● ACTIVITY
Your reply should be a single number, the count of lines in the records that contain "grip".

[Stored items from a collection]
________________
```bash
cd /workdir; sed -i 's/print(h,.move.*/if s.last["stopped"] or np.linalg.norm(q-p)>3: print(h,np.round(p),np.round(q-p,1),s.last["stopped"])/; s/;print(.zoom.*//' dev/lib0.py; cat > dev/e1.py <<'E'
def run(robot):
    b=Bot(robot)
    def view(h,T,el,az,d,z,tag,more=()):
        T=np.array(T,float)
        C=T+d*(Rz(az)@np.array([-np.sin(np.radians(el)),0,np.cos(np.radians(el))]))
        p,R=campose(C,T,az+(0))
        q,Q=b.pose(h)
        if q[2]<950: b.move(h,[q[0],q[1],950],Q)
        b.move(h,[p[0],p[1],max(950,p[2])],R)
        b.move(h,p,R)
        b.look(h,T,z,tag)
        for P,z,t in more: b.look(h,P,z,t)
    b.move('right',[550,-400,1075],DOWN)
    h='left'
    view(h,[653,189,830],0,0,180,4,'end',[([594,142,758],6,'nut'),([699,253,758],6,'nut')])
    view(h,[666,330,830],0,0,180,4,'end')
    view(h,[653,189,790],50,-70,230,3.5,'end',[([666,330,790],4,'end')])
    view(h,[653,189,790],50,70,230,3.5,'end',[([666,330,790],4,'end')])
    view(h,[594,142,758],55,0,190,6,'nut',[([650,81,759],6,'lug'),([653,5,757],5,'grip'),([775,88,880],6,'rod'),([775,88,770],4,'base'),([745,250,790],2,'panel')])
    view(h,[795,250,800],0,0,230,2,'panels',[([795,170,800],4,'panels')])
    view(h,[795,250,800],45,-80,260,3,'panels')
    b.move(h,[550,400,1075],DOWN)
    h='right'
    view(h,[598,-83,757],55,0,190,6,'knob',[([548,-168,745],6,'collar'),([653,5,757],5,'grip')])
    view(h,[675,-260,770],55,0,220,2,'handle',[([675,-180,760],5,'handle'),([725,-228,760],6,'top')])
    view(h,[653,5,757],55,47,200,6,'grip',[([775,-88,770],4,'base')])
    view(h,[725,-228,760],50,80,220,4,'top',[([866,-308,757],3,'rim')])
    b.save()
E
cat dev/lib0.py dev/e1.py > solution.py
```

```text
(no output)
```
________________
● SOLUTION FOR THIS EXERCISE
3